Place all your verilog code for the above in one file called ham.v. That's the file you need to submit.

Naturally, I also expect you to run that file through a Verilog compiler either using our CGI interface or Icarus Verilog directly:

iverilog -o ham ham.v

And to run the simulation to test it:

vvp ham

Which will hopefully result in it printing just:

All cases tested; 65536 correct, 0 failed

If not, and you can't figure-out how to fix it, as Ricky Ricardo would say, you got some splainin to do. ;-)

Details For The Implementor's Notes

You should be submitting an implementor's notes document with your project. Just a couple of quick comments about that....

Your implementor's notes certainly should describe the logic used to implement your ham module. That can be done as text.
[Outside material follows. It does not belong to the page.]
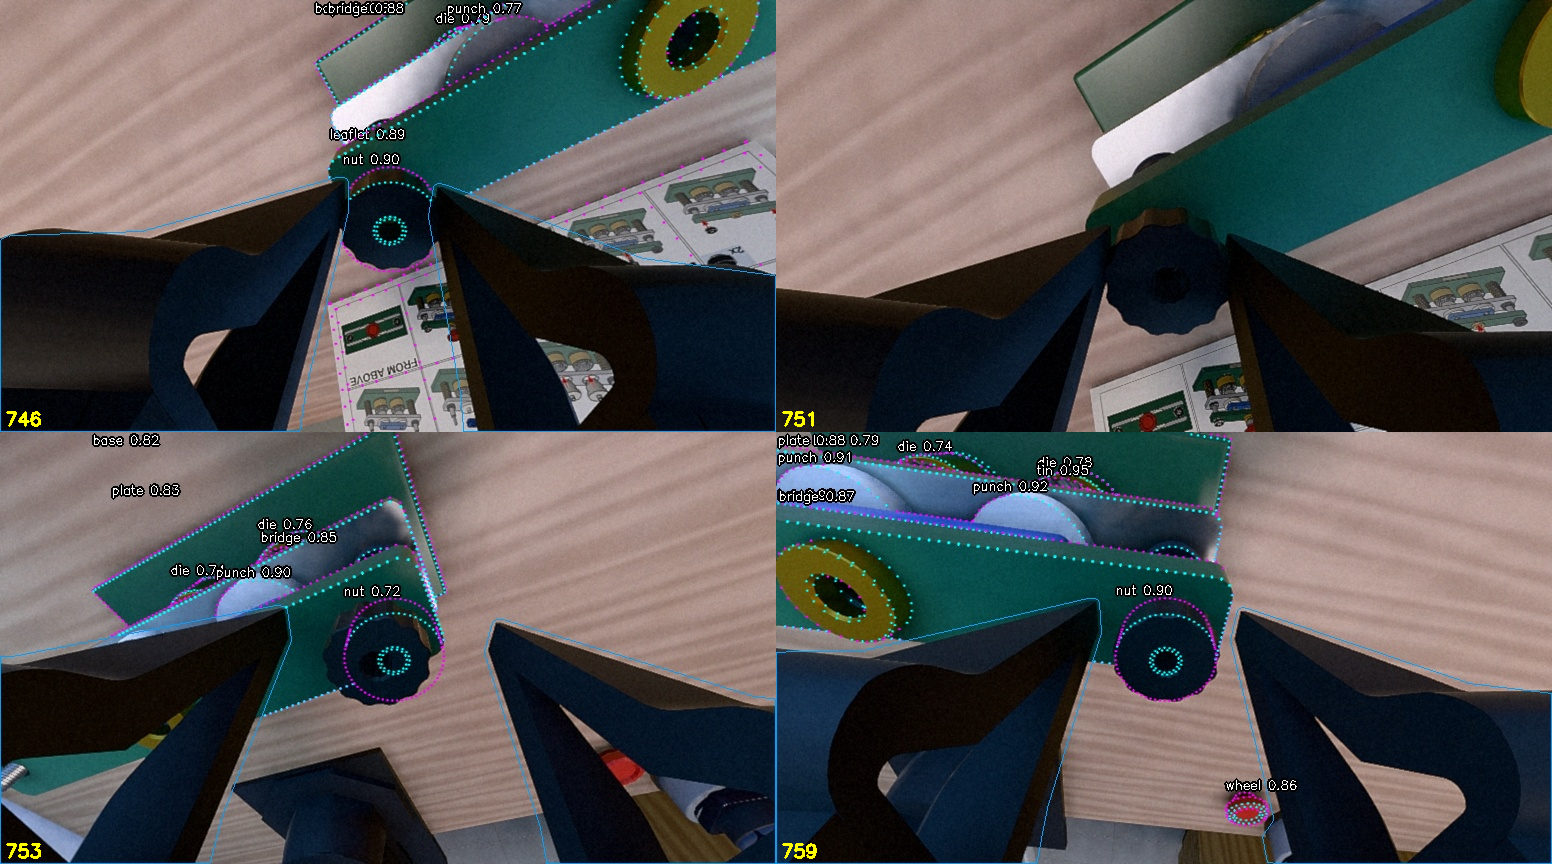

I am not requiring you to provide a schematic of your ham module... but practice creating schematics is certainly a good thing (i.e., a skill you will need in this course) and it wouldn't hurt to include a schematic.

Although I would encourage you to think about generating a VCD file and using gtkwave to visualize it, I don't think there's much point in doing that for a simple combinatorial circuit like ham. If you do find it useful, you may include a screen grab from gtkwave in your implementor's notes.

Due Dates

The recommended due date for this assignment is before class, Friday, January 26, 2018. This submission window will close when class begins on Friday, February 2, 2018. You may submit as many times as you wish, but only the last submission that you make before class begins on Friday, February 2, 2018 will be counted toward your course grade.

Note that you can ensure that you get at least half credit for this project by simply submitting a tar of an "implementor's notes" document explaining that your project doesn't work because you have not done it yet. Given that, perhaps you should start by immediately making and submitting your implementor's notes document? (I would!)

Submission Procedure

For each project, you will be submitting a tarball (i.e., a file with the name ending in .tar or .tgz) that contains all things relevant to your work on the project. Minimally, each project tarball includes the source code for the project and a semi-formal "implementors notes" document as a PDF named notes.pdf. It also may include test cases, sample output, a make file, etc., but should not include any files that are built by your Makefile (e.g., no binary executables). For this particular project, name the Verilog source file ham.v.

Submit your tarball below. The file can be either an ordinary .tar file created using tar cvf file.tar yourprojectfiles or a compressed .tgz file file created using tar zcvf file.tgz yourprojectfiles. Be careful about using * as a shorthand in listing yourprojectfiles on the command line, because if the output tar file is listed in the expansion, the result can be an infinite file (which is not ok).